We and others have shown that treatment with rituximab, a chimeric anti-CD20 monoclonal antibody, affects the histopathology of the salivary glands and results in a decrease in area of lymphocytic infiltrate in the labial and parotid glands.2–5 This reduction in infiltrated area, that is, up to 50%, is mainly caused by B cell depletion.2 Rituximab treatment also causes a significant loss of germinal centres.2 Interestingly, rituximab treatment also leads to a significant restoration of the ductal epithelium glandular tissue itself. This is illustrated by a significant decrease in number and severity of lymphoepithelial lesions (LELs) in parotid gland tissue 12 weeks after rituximab treatment.2 6 The normalisation of the epithelium appears to be a direct consequence of depletion of intraepithelial B cells.7

Significant improvement of the parotid gland ultrasound score of patients with pSS has been observed before in another randomised controlled trial (RCT) with rituximab, the Tolerance and Efficacy of Rituximab in Primary Sjogren’s Syndrome (TEARS) study.8 This is an RCT with rituximab versus placebo, performed by a French group. Together with the improvement of the histopathology of the gland, it might not be a surprise that Fisher et al 1 also observed a significant improvement in TUS. This newly developed scoring system is composed of five domains: echogenicity, consistency, definition, glands involved and hypoechoic foci size. In the study by Fisher et al 1, the difference in TUS between rituximab and placebo-treated patients was only attributed to the ‘definition’ domain. This domain addresses the visibility of the salivary gland posterior border. Other studies have shown that this domain is hard to assess,1 9 which is also supported by the accompanying low interobserver reliability.10 11 None of the other components showed a significant improvement at weeks 16 and 48 after rituximab treatment in patients with pSS.1 In a previous study, we have shown that the presence of hypoechogenic areas is the most important component in the evaluation of pSS.12 Hypoechogenic areas contribute to several domains scored when using the ultrasound scoring system applied by Fisher et al,1 which include echogenicity, consistency and hypoechoic foci size. Although no significant improvement was found in these ultrasonographic components, there seems to be a tendency that the consistency domain does somewhat improve after rituximab treatment.1 On the basis of the observed histopathological changes seen in parotid glands after rituximab treatment, however, it might have been expected that more domains of the TUS would have been improved.

The question becomes now why Fisher et al,1 in our opinion, observe only minimal changes in ultrasound score after rituximab treatment. First, as long as we do not exactly know which histopathological parameters in salivary glands are being measured by ultrasound, it is hard to understand the effects of treatment on the ultrasound scores. While in the TEARS study, a good association between focus score in the labial gland biopsy and their ultrasound score was found, our group found only fair to moderate associations between the Hocevar ultrasound score13 and focus score in parotid and labial salivary gland biopsies, respectively.14 15 The focus score is not appropriate to measure the local effect of rituximab on the periductal lymphocytic infiltration.2 Moreover, a focus score does not reflect the size of the infiltrate and the inflamed area can be considerably reduced as a consequence of treatment, while the number of foci does not or only slightly decrease. Indeed, after rituximab treatment, the focus score was not altered, although there was a reduction in the size of the periductal infiltrate.2 Taking this limitation of the focus score into account, other measurements, such as the relative area of infiltrating CD45+ cells, the number of B cells/mm2 of glandular parenchyma, the presence and stage of LELs as well as the presence of germinal centres, more accurately define the magnitude of the inflammatory status of the gland.2 Since these histopathological features are too small to be represented by the hypoechogenic areas, it is not surprising that only minor changes in TUS were observed by Fisher et al.1 Apparently, the change in the area of the inflammatory infiltrates might not be measured directly by the change in percentage of hypoechogenic areas seen on ultrasound.
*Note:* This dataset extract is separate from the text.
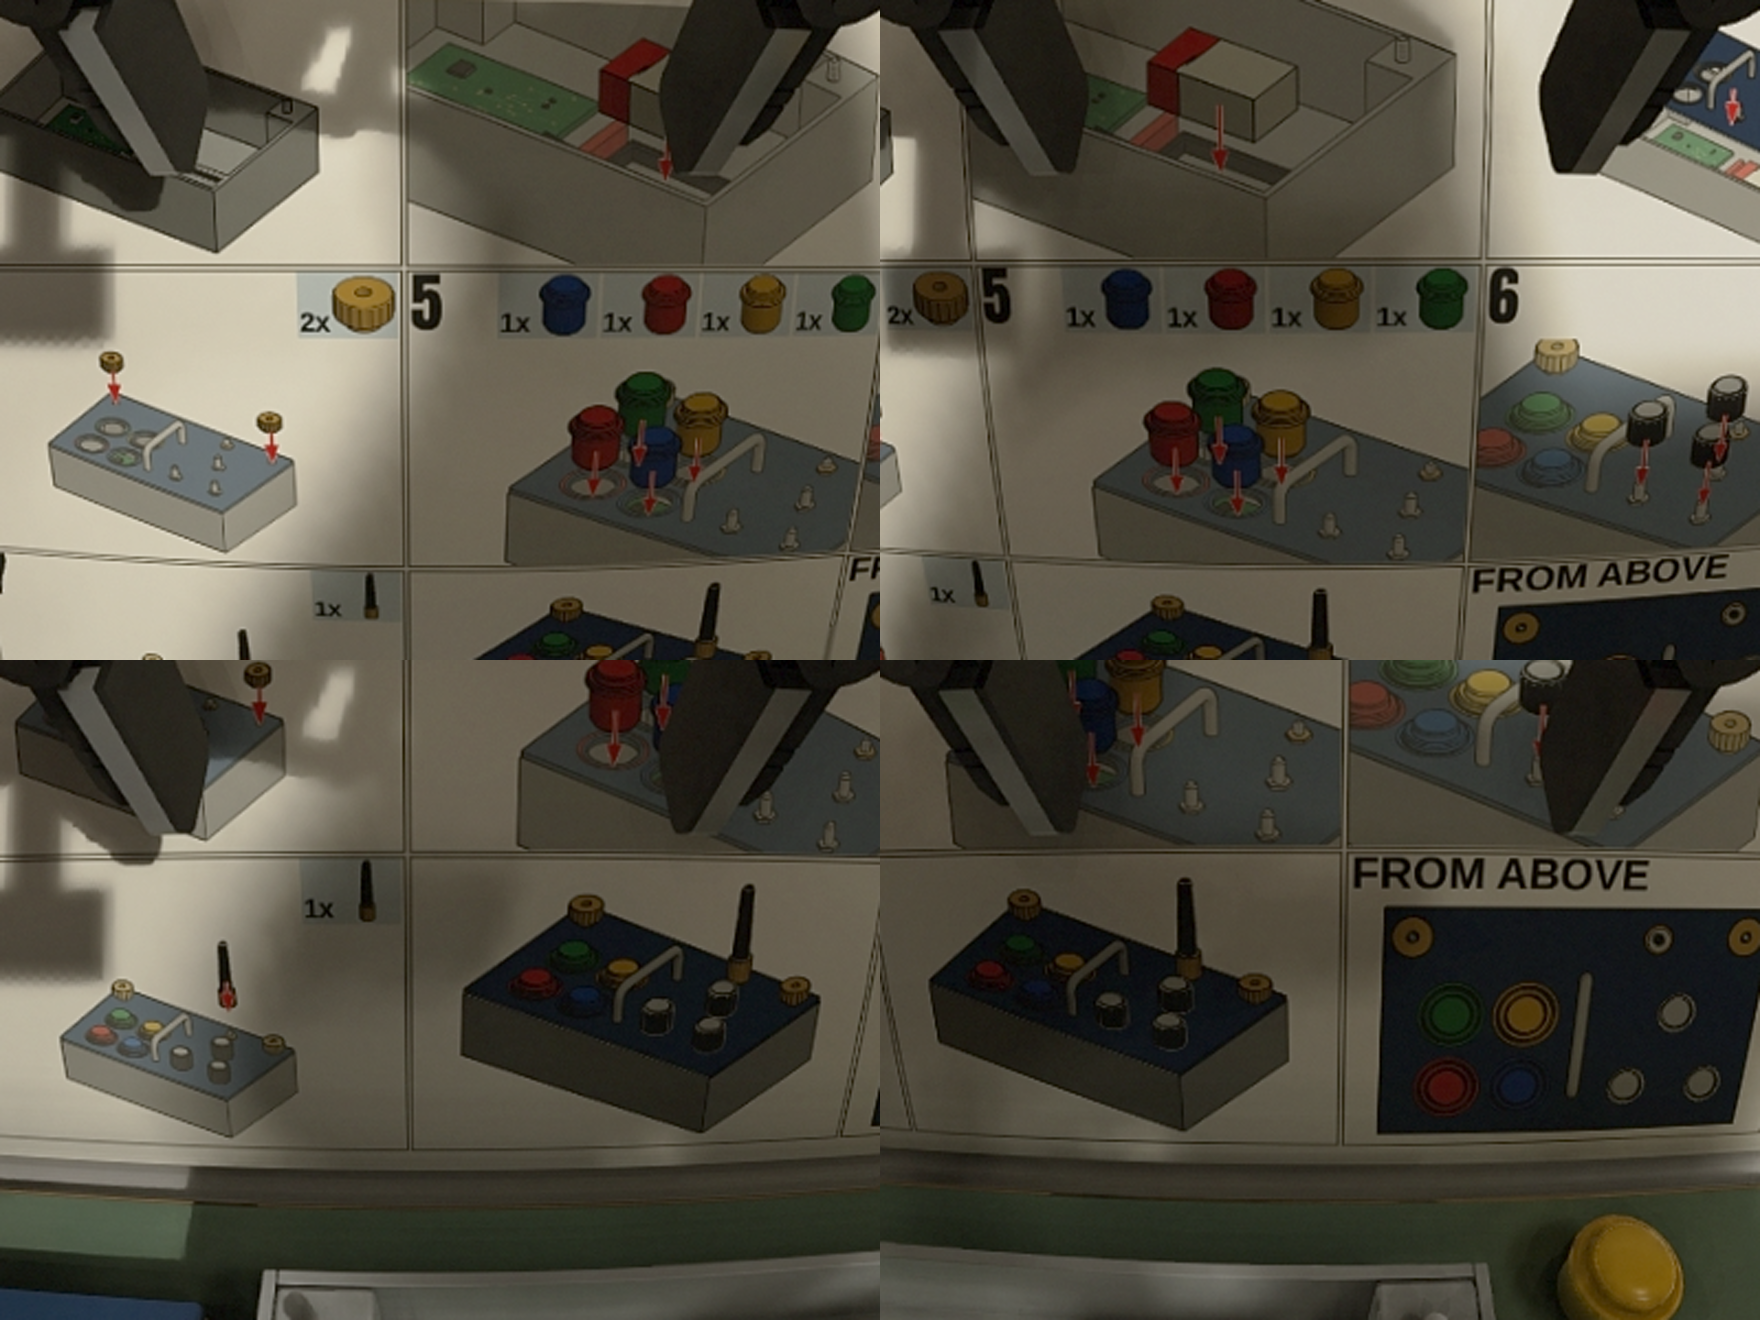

Second, another possible explanation why no more domains of the TUS change after rituximab treatment is that TUS is not sensitive enough to detect the histopathological changes. The consistency component is scored on a categorical scale, based on the ultrasonographers’ estimate of the amount of hypoechogenic areas present. It is questionable whether the decrease in the glandular area occupied by infiltrating cells is reflected by a similar change in the ultrasound image. In other words, it is uncertain whether the applied scoring system (TUS) is sensitive enough to detect this change. With only a few categories, there has to be a relative large change in the amount of hypoechogenic areas present in the ultrasonographic image of a particular salivary gland to result in a different score. Furthermore, with regard to the ultrasonographic scoring, there are some other points to keep in mind. For example, ultrasound scoring was done live, but for an unbiased evaluation, blinded scoring is warranted. In addition, as already pointed out by Fisher et al,1 the ultrasound devices between the different centres were not standardised and intraobserver and interobserver reliability were not assessed. This last point is particularly important since previously there was more inconsistency in scoring the severity of the ultrasonographic characteristics10 as used in the study of Fisher et al.1 On the other hand, the ultrasonographers were able to reliably identify in which patients the ultrasonographic characteristics support the diagnosis of pSS.10

Finally, the most simple explanation for the minor TUS changes is that the TRACTISS study, a randomised double blind placebo controlled clinical TRial of Anti-B-Cell Therapy In patients with primary Sjögren’s Syndrome, failed to meet its primary endpoint, that is, a change of 30% in oral dryness or fatigue on the visual analogue scale.8 Taking this into account, we should have been surprised if major differences in TUS were found. Another important point to mention is that in the TRACTISS study,8 the effect of rituximab treatment on the histopathology of the glandular tissue itself has not been studied, nor is any information given about how many patients had a positive salivary gland biopsy at the start of the study. Because of this, it is impossible to make a statement about whether or not the right subgroup of patients was included in the first place, to detect changes in TUS, as it appears that rituximab shows efficacy in a subgroup of patients with pSS.16

In conclusion, rituximab treatment leads to significant improvements in histopathological characteristics of salivary gland biopsies. This improvement was not reflected by a similar improvement in the amount of hypoechogenic areas identified with ultrasound by Fisher et al,1 but this could be due to several reasons, that is, ultrasound is not sensitive enough to detect the histopathological differences or does not reflect the changes seen in the biopsies and the TRACTISS study was a negative study, perhaps due to the chosen inclusion criteria. In order to make a statement about whether or not ultrasound is the right tool to measure treatment effect, the sensitivity to change should be determined in positive clinical trials. At this point, the baseline histopathological characteristics of the parotid gland should be used to predict the effect of rituximab therapy and to help us to determine a personalised treatment approach.

References

Footnotes

  • Handling editor Josef S Smolen

  • Contributors The first manuscript was written by EM. All authors critically reviewed the letter and approved the final version to be published.

  • Competing interests None declared.

  • Patient consent Not required.

  • Provenance and peer review Not commissioned; internally peer reviewed.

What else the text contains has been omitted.